INDIVIDUAL TREE CROWN DELINEATION USING MULTI-WAVELENGTH TITAN LIDAR DATA

F. Naveed and B. Hu

Keywords: Multispectral LiDAR, Emerald Ash Borer, Digital Elevation Model, Digital Surface Model, Canopy Height Model, Individual Tree Crown Delineation, Seeded Region Growing, Inverse Distance Weighted Interpolation

Abstract. The inability to detect the Emerald Ash Borer (EAB) at an early stage has led to the enumerable loss of different species of ash trees. Due to the increasing risk being posed by the EAB, a robust and accurate method is needed for identifying Individual Tree Crowns (ITCs) that are at a risk of being infected or are already diseased. This paper attempts to outline an ITC delineation method that employs airborne multi-spectral Light Detection and Ranging (LiDAR) to accurately delineate tree crowns.
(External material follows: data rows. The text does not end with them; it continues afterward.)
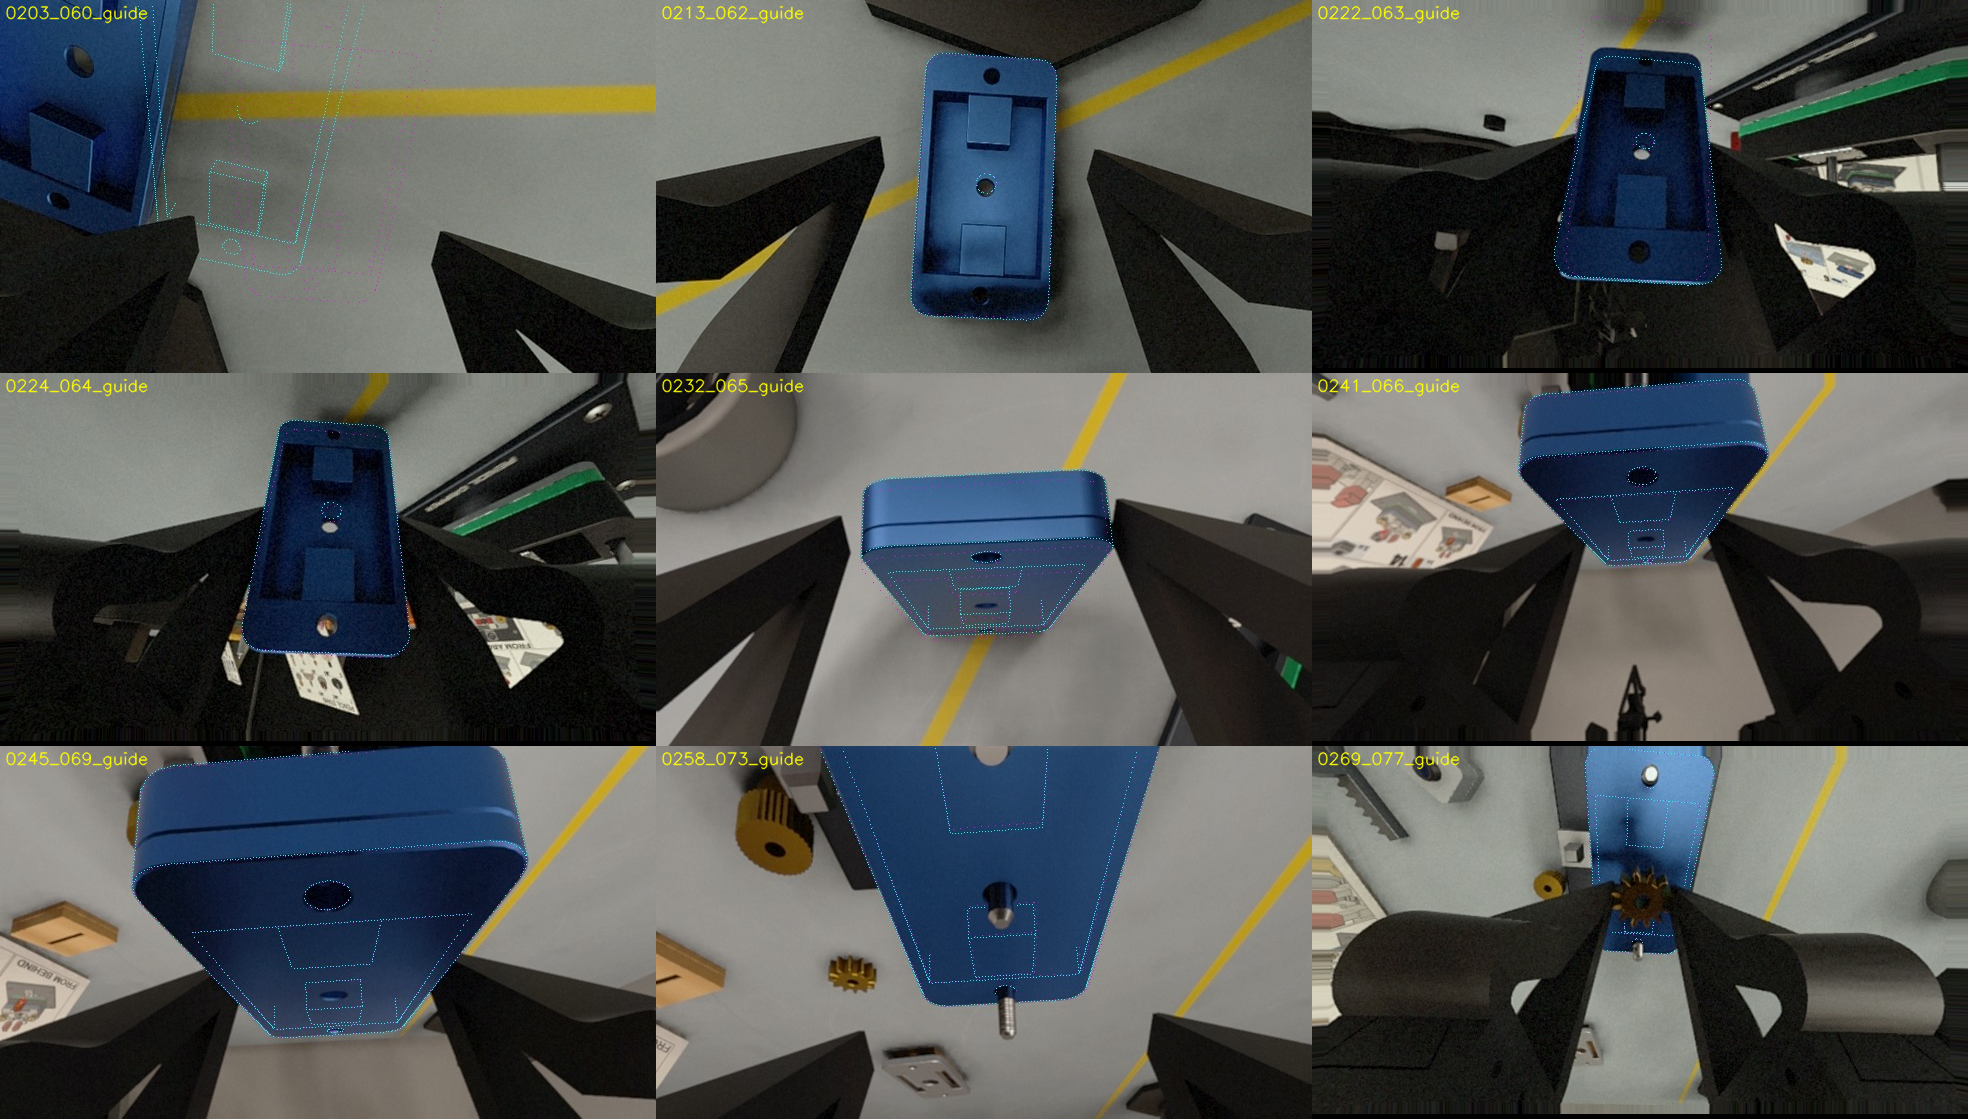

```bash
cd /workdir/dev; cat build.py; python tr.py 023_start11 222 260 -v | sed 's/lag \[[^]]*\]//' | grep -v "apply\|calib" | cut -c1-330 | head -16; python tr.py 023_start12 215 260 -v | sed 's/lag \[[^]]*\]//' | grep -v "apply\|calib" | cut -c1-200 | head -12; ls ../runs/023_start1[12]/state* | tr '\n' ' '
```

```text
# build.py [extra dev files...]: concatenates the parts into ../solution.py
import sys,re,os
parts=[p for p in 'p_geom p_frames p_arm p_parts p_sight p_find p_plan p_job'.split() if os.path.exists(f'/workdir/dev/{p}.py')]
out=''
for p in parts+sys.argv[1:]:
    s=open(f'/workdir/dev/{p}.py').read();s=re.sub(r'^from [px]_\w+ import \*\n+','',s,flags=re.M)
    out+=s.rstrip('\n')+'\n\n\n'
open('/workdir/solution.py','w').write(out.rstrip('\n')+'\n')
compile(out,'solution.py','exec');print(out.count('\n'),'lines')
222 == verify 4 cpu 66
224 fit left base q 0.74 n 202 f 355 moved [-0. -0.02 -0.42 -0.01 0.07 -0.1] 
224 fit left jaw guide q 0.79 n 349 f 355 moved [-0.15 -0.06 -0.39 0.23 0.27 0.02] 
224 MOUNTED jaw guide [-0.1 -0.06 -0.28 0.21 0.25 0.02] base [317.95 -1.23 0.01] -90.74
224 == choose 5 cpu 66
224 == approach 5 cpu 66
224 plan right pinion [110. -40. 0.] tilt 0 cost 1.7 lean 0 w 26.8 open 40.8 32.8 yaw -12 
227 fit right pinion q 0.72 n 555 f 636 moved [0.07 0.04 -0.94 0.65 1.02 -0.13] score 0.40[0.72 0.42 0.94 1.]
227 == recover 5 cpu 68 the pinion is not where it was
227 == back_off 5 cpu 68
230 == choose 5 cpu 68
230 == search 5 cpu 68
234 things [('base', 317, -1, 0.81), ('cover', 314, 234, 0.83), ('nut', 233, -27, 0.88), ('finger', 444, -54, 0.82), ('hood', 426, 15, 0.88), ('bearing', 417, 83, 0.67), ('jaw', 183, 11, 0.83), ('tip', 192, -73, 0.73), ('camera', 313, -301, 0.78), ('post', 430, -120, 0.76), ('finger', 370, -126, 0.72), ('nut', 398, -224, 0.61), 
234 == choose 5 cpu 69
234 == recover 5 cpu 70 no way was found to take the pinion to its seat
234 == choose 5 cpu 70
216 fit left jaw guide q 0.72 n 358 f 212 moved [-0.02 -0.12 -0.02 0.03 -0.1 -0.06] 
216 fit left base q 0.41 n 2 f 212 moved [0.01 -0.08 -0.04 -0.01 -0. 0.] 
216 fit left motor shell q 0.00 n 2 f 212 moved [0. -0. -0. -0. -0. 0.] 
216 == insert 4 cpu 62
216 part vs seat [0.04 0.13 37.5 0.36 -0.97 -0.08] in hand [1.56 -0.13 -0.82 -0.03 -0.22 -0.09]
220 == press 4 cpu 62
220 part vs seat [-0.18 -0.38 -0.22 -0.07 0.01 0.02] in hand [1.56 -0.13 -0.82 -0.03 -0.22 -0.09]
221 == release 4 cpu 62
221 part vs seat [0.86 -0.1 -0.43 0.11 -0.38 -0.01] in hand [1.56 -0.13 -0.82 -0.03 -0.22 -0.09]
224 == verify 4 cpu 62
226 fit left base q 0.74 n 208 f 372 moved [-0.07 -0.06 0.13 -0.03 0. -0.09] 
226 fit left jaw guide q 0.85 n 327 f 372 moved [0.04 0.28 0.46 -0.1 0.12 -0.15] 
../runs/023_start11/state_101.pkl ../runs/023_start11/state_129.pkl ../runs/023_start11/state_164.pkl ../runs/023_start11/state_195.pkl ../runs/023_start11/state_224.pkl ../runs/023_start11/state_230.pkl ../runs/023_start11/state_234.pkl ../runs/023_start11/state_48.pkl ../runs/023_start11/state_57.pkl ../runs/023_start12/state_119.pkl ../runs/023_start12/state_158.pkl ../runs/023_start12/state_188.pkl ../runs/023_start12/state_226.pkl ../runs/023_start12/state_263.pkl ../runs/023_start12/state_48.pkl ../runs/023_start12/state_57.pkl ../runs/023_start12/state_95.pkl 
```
The raw LiDAR data were initially pre-processed to generate the Digital Surface Models (DSM) and Digital Elevation Models (DEM) using an iterative progressive TIN (Triangulated Irregular Network) densification method. The DSM and DEM were consequently used for Canopy Height Model (CHM) generation, from which the structural information pertaining to the size and shape of the tree crowns was obtained. The structural information along with the spectral information was used to segment ITCs using a region growing algorithm. The availability of the multi-spectral LiDAR data allows for delineation of crowns that have otherwise homogenous structural characteristics and hence cannot be isolated from the CHM alone. This study exploits the spectral data to derive initial approximations of individual tree tops and consequently grow those regions based on the spectral constraints of the individual trees.